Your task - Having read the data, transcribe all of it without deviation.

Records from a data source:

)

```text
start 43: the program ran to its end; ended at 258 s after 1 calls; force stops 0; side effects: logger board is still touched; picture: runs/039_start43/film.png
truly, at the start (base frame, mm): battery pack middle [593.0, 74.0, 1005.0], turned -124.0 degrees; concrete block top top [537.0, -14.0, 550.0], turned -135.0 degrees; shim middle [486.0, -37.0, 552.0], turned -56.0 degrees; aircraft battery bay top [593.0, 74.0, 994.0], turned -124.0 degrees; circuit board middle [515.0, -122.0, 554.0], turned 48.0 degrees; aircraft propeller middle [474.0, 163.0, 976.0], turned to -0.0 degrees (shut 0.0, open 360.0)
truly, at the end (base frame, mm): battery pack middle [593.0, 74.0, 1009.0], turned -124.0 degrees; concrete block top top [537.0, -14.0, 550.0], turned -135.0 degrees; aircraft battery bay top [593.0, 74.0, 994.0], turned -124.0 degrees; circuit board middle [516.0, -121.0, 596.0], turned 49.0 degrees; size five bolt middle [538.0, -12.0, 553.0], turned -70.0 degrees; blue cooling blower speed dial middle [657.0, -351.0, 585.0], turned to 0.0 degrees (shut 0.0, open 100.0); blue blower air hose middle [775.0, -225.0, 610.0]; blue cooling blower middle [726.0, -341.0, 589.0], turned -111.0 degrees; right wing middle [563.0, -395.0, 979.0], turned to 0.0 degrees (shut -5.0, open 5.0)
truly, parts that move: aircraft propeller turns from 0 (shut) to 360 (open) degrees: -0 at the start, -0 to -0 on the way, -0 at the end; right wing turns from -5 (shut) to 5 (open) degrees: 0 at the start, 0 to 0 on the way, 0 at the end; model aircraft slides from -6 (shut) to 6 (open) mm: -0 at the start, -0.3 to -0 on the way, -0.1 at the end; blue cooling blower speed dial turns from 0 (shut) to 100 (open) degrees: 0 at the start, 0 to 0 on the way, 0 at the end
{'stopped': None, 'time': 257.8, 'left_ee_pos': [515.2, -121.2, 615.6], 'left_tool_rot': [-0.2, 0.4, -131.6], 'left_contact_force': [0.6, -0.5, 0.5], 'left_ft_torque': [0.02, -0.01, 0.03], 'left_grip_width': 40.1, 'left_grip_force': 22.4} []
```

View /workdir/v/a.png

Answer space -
)

```text
start 43: the program ran to its end; ended at 258 s after 1 calls; force stops 0; side effects: logger board is still touched; picture: runs/039_start43/film.png
truly, at the start (base frame, mm): battery pack middle [593.0, 74.0, 1005.0], turned -124.0 degrees; concrete block top top [537.0, -14.0, 550.0], turned -135.0 degrees; shim middle [486.0, -37.0, 552.0], turned -56.0 degrees; aircraft battery bay top [593.0, 74.0, 994.0], turned -124.0 degrees; circuit board middle [515.0, -122.0, 554.0], turned 48.0 degrees; aircraft propeller middle [474.0, 163.0, 976.0], turned to -0.0 degrees (shut 0.0, open 360.0)
truly, at the end (base frame, mm): battery pack middle [593.0, 74.0, 1009.0], turned -124.0 degrees; concrete block top top [537.0, -14.0, 550.0], turned -135.0 degrees; aircraft battery bay top [593.0, 74.0, 994.0], turned -124.0 degrees; circuit board middle [516.0, -121.0, 596.0], turned 49.0 degrees; size five bolt middle [538.0, -12.0, 553.0], turned -70.0 degrees; blue cooling blower speed dial middle [657.0, -351.0, 585.0], turned to 0.0 degrees (shut 0.0, open 100.0); blue blower air hose middle [775.0, -225.0, 610.0]; blue cooling blower middle [726.0, -341.0, 589.0], turned -111.0 degrees; right wing middle [563.0, -395.0, 979.0], turned to 0.0 degrees (shut -5.0, open 5.0)
truly, parts that move: aircraft propeller turns from 0 (shut) to 360 (open) degrees: -0 at the start, -0 to -0 on the way, -0 at the end; right wing turns from -5 (shut) to 5 (open) degrees: 0 at the start, 0 to 0 on the way, 0 at the end; model aircraft slides from -6 (shut) to 6 (open) mm: -0 at the start, -0.3 to -0 on the way, -0.1 at the end; blue cooling blower speed dial turns from 0 (shut) to 100 (open) degrees: 0 at the start, 0 to 0 on the way, 0 at the end
{'stopped': None, 'time': 257.8, 'left_ee_pos': [515.2, -121.2, 615.6], 'left_tool_rot': [-0.2, 0.4, -131.6], 'left_contact_force': [0.6, -0.5, 0.5], 'left_ft_torque': [0.02, -0.01, 0.03], 'left_grip_width': 40.1, 'left_grip_force': 22.4} []
```

View /workdir/v/a.png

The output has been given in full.